The province is facilitating more hog finishing barn capacity for these two corporations while hog finisher producers are losing money finishing hogs in an industrial method that is harming the environment. It is clear that the best interests of these corporations is what the Minister of Agriculture is concerned about, not farmers. The minister also thinks that cattle production should increase to pre-BSE levels. Already beef producers are at the mercy of multinational beef packers. See the National Farmers Union report on the beef sector authored by Darrin Qualman wherein the evidence is clear that the main benefactors of all the risk-taking and hard work by cow-calf farmers are vertically integrated transnationals. The accuracy and quality of Qualman’s report is unchallengable.

My ancestors left Europe to escape the negative consequences of industrialization on peasants/farmers.
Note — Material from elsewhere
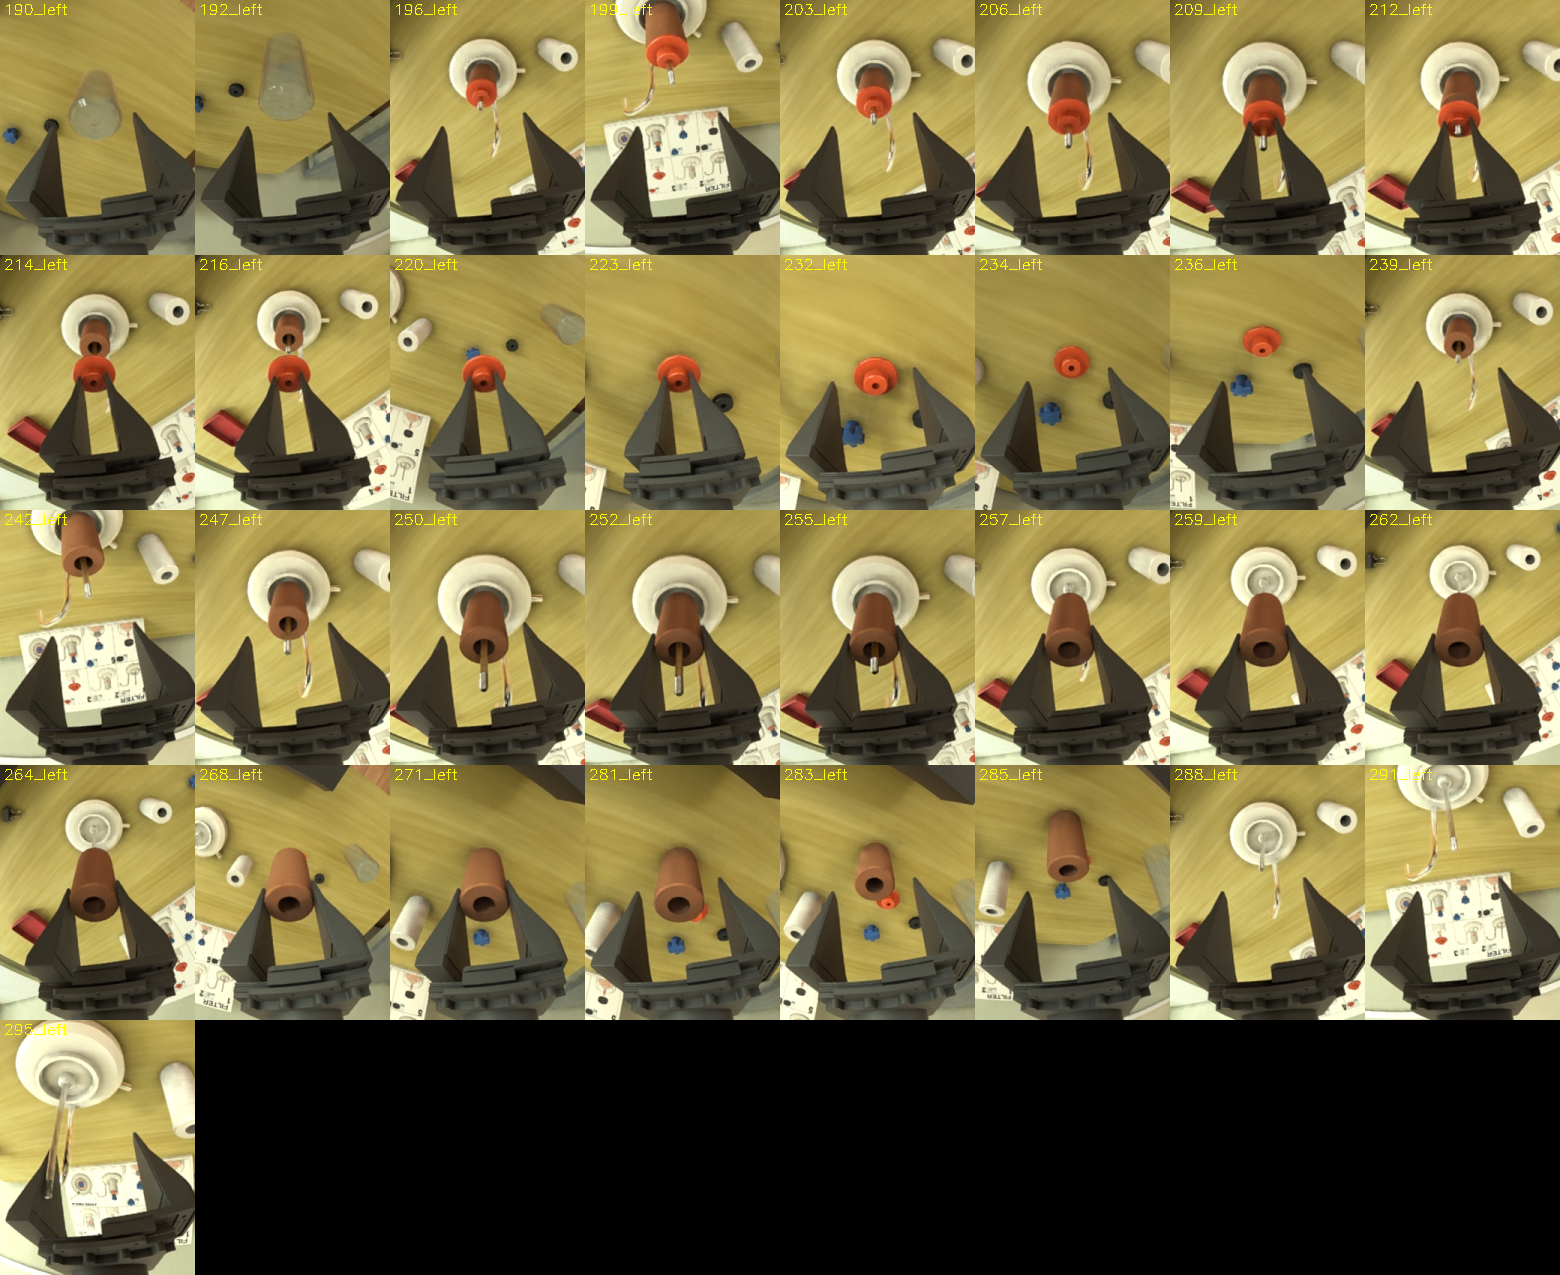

Gains made in Canada to hedge against the new feudal system have been destroyed by corporations supported by government policy and law. Politicians of all political stripes say they care about farmers and the environment. Yet, the model of food production and the function of the economy and regulatory systems does not serve the needs of people. It has been transformed into a system that services global capital and corporations.

Rural people’s standard of living, our health and the resiliency of nature will further decline if this protein strategy is allowed to proceed. Government should marshall its resources and extension services to facilitate food production methods and systems that significantly reduces and eventually eliminates reliance on “crop protection technologies” that have destroyed the “pest” balance that nature had provided and teaches us once again how to produce food in harmony with nature and respects the needs of livestock as sensient beings rather than treating them as merely meat/protein commodities on legs.

To be clear, I have deliberately chosen not to provide a list of scientific studies, reports and references. I have made this choice because, it has been my experience in doing so that information that does not fit into or contradicts the corporation supporting beliefs of decision-makers is regularly dismissed, ignored and rejected. The natural systems upon which all life is supported are reaching a tipping point. It is evident that the authors of this protein strategy hold beliefs that are at variance with reality and require a fundamental shift to become aligned with reality.

I lost family during World War 2 who believed that they were protecting the world from anti-democratic and fascist control. What would they say now if they knew that fascism is alive and well in Canada, that the take over of governments by corporate interests has happened, is thriving and the democratic tools for people to protect their individual and collective interests have been further eroded by the party in Manitoba that says they are for advancing small business and protecting the little guy?

What will people living 20 to 30 years from now say about the decision to further industrialize animal and crop production with its commensurate and expected environmental and rural quality of life degradation? Indigenous people on Turtle Island teach that to be regarded as having lived a good life, future generations can regard us with honour for having made decisions to live in concert with nature and in ways that ensure that the web-of-life is protected.

Finally, there is no evidence that there has been any consultation with First Nations, Metis or Indigenous people about the potential negative impacts that this protein development strategy may have on their lands and rights.

At a minimum, for the above reasons, I urge the provincial Government to abandon this strategy and re-think its unbridled support for international corporate interests and turn its attention to supporting ecologically sound agriculture, real farmers and to protecting the public interest in the environment, clean water and land and healthy rural lifestyles while engaging in true reconciliation with indigenous peoples.